Celsius expects to work with PepsiCo to map out its international expansion over the next three to five years. If it can replicate its success in the U.S. across more higher-growth overseas markets, sales and profit could skyrocket.

4. Its stock still looks reasonably valued

From 2022 to 2025, analysts expect Celsius' revenue to grow at a CAGR of 53% as its adjusted EBITDA increases at a CAGR of 91%. That would represent a deceleration from its previous three years of feverish growth, but it would still be one of the fastest-growing beverage companies in the world.

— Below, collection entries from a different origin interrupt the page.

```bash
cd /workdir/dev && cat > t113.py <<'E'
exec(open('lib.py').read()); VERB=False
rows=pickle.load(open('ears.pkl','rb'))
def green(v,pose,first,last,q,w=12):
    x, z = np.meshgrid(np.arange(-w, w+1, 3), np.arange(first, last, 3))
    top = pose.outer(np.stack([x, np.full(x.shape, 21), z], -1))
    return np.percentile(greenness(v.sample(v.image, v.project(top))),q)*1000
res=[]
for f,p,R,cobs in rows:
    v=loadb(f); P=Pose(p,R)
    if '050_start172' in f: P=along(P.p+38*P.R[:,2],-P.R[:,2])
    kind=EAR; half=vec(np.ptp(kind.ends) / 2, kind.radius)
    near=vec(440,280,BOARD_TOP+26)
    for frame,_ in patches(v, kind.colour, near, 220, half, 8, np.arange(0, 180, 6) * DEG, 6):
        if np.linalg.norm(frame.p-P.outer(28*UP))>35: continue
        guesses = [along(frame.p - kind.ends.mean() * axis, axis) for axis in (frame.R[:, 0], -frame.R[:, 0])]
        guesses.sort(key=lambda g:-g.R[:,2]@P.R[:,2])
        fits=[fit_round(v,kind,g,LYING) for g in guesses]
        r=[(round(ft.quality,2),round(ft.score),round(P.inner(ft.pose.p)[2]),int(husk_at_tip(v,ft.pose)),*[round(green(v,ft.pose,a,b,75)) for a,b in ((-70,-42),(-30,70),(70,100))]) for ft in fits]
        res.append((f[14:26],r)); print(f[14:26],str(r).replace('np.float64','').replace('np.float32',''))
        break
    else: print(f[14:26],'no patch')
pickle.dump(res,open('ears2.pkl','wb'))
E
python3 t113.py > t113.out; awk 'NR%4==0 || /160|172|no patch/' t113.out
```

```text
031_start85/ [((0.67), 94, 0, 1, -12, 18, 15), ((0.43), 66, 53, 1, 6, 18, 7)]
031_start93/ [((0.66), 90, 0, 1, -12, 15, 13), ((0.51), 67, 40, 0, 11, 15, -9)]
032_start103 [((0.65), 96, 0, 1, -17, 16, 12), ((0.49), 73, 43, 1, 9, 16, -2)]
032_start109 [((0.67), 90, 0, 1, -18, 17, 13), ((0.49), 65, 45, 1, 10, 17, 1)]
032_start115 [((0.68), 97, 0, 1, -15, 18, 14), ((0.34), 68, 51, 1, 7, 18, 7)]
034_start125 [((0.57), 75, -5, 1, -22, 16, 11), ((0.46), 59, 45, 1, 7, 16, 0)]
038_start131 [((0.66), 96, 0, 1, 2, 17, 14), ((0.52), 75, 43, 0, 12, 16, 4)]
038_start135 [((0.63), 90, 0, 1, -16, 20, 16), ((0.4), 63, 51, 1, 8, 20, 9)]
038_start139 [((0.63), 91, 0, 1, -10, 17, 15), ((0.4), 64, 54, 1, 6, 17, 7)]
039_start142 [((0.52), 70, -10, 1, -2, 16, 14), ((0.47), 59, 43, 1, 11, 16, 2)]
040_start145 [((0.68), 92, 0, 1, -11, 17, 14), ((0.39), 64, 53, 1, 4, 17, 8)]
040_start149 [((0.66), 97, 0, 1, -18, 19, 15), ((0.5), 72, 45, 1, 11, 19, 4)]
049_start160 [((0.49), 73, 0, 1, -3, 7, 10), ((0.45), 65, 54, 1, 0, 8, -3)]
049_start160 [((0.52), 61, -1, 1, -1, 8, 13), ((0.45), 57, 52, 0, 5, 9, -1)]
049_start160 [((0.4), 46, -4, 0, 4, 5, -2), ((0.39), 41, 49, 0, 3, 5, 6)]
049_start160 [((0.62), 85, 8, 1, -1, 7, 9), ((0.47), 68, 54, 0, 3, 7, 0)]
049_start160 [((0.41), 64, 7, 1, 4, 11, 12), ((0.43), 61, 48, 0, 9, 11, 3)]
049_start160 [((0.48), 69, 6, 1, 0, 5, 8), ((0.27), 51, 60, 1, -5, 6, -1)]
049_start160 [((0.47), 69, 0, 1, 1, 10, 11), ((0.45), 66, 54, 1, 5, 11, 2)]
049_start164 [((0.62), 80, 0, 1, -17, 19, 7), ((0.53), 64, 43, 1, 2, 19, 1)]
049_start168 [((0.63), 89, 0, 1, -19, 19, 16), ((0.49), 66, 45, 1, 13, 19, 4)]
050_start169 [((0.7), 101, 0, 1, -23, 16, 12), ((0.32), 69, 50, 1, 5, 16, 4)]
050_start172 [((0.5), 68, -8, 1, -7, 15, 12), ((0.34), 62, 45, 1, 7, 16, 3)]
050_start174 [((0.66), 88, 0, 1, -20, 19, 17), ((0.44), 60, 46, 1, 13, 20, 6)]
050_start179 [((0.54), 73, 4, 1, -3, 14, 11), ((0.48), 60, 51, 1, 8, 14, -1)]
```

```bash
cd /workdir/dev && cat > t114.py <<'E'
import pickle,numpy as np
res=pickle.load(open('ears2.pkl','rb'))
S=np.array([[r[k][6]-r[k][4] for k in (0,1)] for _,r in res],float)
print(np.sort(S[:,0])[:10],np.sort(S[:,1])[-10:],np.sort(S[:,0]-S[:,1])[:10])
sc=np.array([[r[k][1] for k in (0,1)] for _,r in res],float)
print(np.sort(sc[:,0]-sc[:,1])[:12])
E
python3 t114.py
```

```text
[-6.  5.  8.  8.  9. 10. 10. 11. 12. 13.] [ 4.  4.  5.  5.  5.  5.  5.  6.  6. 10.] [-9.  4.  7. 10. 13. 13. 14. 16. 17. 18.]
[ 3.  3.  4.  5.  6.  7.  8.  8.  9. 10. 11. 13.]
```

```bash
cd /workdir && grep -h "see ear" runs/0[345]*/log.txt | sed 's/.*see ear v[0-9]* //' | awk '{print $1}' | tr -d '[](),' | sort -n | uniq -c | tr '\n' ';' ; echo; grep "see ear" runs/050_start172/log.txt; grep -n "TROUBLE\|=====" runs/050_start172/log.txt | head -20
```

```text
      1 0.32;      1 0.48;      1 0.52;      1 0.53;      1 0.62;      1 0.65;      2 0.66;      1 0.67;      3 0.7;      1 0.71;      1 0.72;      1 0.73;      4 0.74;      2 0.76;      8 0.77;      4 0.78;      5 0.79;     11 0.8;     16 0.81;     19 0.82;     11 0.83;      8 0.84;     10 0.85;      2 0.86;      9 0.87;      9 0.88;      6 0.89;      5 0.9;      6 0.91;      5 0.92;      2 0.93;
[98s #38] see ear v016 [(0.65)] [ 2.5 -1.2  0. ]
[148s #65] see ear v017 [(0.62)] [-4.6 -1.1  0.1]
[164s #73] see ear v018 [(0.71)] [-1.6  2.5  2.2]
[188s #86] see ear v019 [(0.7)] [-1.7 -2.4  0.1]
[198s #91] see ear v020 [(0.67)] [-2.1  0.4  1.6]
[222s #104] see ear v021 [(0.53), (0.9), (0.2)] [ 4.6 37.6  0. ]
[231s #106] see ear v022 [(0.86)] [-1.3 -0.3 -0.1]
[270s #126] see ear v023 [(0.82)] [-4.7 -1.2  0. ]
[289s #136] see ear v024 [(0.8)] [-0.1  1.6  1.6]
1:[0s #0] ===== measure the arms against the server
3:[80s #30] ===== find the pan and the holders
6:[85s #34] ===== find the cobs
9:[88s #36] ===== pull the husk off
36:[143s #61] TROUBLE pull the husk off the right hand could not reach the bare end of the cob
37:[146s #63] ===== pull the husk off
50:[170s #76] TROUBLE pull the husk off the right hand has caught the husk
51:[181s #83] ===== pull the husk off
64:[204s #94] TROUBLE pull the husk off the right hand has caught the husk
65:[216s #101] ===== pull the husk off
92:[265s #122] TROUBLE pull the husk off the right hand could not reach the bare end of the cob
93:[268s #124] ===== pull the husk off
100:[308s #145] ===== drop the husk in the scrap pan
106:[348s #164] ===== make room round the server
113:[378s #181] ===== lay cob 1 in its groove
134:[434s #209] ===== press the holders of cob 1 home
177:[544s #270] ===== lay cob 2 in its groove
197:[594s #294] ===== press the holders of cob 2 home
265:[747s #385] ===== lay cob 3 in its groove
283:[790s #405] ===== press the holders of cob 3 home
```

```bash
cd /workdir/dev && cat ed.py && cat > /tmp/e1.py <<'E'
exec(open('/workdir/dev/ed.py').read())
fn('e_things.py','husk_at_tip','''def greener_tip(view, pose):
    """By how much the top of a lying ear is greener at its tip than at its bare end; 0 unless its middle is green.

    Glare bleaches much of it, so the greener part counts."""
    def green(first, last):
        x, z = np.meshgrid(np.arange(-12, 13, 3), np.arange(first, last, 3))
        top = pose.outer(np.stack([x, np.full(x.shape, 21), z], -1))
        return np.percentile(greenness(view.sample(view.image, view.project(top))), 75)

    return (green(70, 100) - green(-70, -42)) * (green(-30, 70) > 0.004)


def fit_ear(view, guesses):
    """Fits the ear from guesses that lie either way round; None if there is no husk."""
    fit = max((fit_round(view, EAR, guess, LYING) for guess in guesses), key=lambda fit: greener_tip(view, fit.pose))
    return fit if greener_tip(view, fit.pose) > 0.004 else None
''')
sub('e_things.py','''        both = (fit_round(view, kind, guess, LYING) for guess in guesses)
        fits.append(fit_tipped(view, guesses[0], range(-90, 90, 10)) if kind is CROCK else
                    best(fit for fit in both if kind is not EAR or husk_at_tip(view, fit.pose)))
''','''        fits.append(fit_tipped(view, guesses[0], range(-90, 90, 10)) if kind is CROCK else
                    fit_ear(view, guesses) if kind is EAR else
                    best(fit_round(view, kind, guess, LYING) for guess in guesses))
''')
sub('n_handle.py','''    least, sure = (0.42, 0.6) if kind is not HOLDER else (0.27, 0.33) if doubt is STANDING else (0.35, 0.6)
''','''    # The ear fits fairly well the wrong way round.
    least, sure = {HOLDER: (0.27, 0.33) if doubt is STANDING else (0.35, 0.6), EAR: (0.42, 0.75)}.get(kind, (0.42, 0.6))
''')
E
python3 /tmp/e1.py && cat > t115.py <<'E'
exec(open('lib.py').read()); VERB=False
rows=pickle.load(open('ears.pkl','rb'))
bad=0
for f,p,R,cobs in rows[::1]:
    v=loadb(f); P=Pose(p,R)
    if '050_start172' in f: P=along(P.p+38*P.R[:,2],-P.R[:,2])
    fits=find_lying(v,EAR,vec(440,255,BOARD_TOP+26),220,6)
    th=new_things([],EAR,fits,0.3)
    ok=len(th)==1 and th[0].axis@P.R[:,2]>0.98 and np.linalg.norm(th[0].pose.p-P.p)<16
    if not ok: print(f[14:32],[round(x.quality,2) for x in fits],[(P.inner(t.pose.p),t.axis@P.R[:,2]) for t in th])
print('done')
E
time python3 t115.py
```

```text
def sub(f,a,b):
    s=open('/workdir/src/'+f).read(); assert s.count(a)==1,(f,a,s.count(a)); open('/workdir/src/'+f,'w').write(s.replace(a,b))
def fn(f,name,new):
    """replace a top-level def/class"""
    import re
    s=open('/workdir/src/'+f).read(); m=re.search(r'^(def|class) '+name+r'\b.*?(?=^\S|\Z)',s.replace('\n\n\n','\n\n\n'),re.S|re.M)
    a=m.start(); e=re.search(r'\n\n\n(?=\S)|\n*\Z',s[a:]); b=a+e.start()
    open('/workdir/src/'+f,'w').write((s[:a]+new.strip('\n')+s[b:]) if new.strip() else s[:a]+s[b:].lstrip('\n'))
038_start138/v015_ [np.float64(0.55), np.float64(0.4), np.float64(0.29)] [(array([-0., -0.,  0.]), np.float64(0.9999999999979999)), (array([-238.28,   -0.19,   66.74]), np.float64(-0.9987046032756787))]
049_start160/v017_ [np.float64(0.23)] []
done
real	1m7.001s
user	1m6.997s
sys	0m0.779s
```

Based on those estimates and its enterprise value of $12.5 billion, Celsius' stock still looks reasonably valued relative to its growth at seven times next year's sales, 33 times its adjusted EBITDA, and 53 times its forward GAAP earnings. It's not a screaming bargain yet, but it still has plenty of room to run before it's considered overvalued.

It's a potential multibagger

The bears argue that Celsius doesn't have much of a moat and could fizzle out if Red Bull and Monster launch healthier energy drinks. However, its support from PepsiCo, growing brand awareness, and warm overseas reception all suggest it has plenty of staying power. Therefore, I believe Celsius could still generate more multibagger gains over the next few years.